SÉGOLÈNE ROYAL. Je ne fais plus aucun commentaire là-dessus. Il faut arrêter le déferlement d’un voyeurisme détestable et graveleux qui, en plus, occulte tous les autres problèmes. Passons à autre chose…
F.-S. Après DSK, Georges Tron est mêlé à une affaire de mœurs. Souhaitez-vous – ou craignez-vous – « le » grand déballage ?
S. R. Nous vivons dans une société où règne la loi du silence sur les questions de harcèlement moral et de harcèlement sexuel. Les victimes pensent qu’elles sont les seules à subir cela et ont peur de révéler ce qui se passe. Les femmes craignent de perdre leur emploi et de passer pour des affabulatrices. Souvenez-vous : jusque dans les années 1970, quand une femme déposait plainte pour viol, elle était perçue comme coupable. La société française a beaucoup de retard sur les pays anglo-saxons où il est clairement proscrit dans les entreprises d’avoir des relations sexuelles entre deux personnes qui ont un lien hiérarchique. A cause de l’abus de position dominante. Ici, cet interdit n’est malheureusement pas formulé. Comme s’il existait une sorte d’impunité pour les détenteurs du pouvoir.
F.-S. Ce tabou n’est-il pas en train de tomber ?
S. R. Je l’espère. Mais il y a encore beaucoup à faire. En France, un viol est commis toutes les deux heures, et seules 10 % des victimes osent porter plainte. La condamnation de la pédophilie a aussi régressé depuis l’affaire d’Outreau : ne vient-on pas de découvrir qu’une partie au moins des parents dont on a dit qu’ils avaient été injustement accusés se sont bien prêtés à des actes sexuels avec des enfants ? On a retrouvé des cassettes chez un des couples ! Or on a accablé un juge, on n’a pas reconnu la parole des enfants…
Cette histoire est révélatrice de la difficulté, pour les victimes, de se faire entendre.
F.-S. Le monde politique et médiatique est-il machiste ?

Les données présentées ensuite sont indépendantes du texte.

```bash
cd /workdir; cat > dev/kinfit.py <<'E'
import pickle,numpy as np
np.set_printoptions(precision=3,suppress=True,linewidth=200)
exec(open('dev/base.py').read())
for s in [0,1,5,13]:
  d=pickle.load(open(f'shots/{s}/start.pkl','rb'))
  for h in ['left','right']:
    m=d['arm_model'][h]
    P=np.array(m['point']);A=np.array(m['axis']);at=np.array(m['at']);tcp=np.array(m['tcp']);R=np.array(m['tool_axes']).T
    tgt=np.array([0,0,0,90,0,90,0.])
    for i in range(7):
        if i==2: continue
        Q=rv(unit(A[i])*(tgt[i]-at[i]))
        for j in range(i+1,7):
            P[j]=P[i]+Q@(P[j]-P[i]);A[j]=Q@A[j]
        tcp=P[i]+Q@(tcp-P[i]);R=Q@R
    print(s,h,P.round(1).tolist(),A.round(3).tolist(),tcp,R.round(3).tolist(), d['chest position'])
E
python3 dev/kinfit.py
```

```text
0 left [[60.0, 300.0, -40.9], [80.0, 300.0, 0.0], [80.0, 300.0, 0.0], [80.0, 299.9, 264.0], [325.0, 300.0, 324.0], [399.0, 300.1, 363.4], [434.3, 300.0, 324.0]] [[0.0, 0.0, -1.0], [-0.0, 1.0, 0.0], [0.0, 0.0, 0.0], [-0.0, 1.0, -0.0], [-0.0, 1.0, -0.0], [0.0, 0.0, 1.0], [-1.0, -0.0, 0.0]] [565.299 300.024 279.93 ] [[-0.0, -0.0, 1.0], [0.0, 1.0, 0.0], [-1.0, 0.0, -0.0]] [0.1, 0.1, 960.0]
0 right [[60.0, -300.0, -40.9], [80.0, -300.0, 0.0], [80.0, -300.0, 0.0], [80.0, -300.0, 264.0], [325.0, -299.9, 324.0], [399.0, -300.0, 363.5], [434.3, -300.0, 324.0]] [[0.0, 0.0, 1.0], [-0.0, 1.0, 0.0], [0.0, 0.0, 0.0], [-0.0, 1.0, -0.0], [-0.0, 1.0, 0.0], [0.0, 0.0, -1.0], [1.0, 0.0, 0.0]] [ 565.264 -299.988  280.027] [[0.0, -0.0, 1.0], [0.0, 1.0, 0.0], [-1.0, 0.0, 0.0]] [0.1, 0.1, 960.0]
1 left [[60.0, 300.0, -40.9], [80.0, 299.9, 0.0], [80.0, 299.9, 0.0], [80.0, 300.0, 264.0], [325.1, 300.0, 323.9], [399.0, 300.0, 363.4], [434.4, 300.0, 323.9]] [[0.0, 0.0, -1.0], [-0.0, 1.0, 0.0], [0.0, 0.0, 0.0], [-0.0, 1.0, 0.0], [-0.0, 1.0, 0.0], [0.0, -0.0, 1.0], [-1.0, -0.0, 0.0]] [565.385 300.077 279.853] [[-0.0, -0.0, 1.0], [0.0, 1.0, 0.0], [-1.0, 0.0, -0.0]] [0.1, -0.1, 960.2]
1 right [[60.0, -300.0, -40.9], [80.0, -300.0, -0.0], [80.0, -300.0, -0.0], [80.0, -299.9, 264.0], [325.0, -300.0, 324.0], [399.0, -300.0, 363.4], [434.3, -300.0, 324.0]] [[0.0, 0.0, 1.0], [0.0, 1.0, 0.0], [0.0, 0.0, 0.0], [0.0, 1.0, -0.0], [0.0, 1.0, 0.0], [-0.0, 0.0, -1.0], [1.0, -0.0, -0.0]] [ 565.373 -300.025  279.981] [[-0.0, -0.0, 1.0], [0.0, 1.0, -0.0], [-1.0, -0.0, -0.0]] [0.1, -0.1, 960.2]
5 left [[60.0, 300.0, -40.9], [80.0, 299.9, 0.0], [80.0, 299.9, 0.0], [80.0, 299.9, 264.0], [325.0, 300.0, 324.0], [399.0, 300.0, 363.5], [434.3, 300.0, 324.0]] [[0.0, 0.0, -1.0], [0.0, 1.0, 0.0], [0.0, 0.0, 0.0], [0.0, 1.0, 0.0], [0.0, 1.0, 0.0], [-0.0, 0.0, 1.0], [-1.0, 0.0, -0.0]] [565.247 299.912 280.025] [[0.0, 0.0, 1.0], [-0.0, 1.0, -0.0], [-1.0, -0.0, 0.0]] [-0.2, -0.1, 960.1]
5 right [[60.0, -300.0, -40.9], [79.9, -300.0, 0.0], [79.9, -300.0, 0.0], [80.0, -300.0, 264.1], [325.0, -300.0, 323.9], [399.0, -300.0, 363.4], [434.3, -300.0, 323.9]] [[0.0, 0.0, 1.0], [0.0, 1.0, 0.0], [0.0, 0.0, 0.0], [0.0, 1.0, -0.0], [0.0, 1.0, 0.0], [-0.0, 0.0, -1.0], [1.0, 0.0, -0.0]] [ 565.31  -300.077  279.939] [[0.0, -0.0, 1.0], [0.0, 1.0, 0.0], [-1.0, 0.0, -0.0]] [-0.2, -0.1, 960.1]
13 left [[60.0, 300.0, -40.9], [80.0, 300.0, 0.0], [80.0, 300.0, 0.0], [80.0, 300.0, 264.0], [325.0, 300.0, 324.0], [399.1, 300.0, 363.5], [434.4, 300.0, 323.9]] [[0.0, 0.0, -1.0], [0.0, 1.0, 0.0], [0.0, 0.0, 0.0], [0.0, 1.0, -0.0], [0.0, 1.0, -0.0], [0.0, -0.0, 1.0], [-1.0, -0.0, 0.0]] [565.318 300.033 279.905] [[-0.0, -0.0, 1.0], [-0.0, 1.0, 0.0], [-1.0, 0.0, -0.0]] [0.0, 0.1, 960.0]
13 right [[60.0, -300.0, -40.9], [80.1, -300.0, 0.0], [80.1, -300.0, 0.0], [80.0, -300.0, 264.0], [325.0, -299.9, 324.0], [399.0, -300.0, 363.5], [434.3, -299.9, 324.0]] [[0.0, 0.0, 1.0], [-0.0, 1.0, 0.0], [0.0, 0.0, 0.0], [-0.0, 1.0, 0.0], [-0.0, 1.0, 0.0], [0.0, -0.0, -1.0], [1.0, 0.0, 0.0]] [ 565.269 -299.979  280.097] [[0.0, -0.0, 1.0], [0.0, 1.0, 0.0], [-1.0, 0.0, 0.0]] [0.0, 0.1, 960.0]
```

S. R. La loi du silence est très lourde, et les plaisanteries graveleuses beaucoup trop fréquentes. Mais les hommes ne doivent pas tous être réduits à des obsédés sexuels. J’aimerais bien entendre la voix de ceux qui respectent les femmes. Il y a beaucoup d’hommes qui sont choqués par ces comportements machistes inacceptables, je tiens à le dire. Des hommes qui respectent leur femme.
F.-S. Dans un tel contexte, est-ce un atout d’être une femme dans la campagne présidentielle ?
S. R. Cela reste plus difficile que pour un homme. Regardez le vocabulaire utilisé pour les femmes : qui va garder les enfants ? A-t-elle la « carrure » ? Est-elle « taillée pour le costume » ? Mais l’époque change. Le besoin de protection et de dignité fait que, sans doute, le temps des femmes est venu, comme disent Dilma Roussef, la présidente du Brésil, et Michelle Bachelet, la présidente du Chili. La parité changera les mentalités : il est temps de mettre fin au cumul des mandats par les hommes, pour laisser les femmes entrer au Parlement et y rétablir le respect.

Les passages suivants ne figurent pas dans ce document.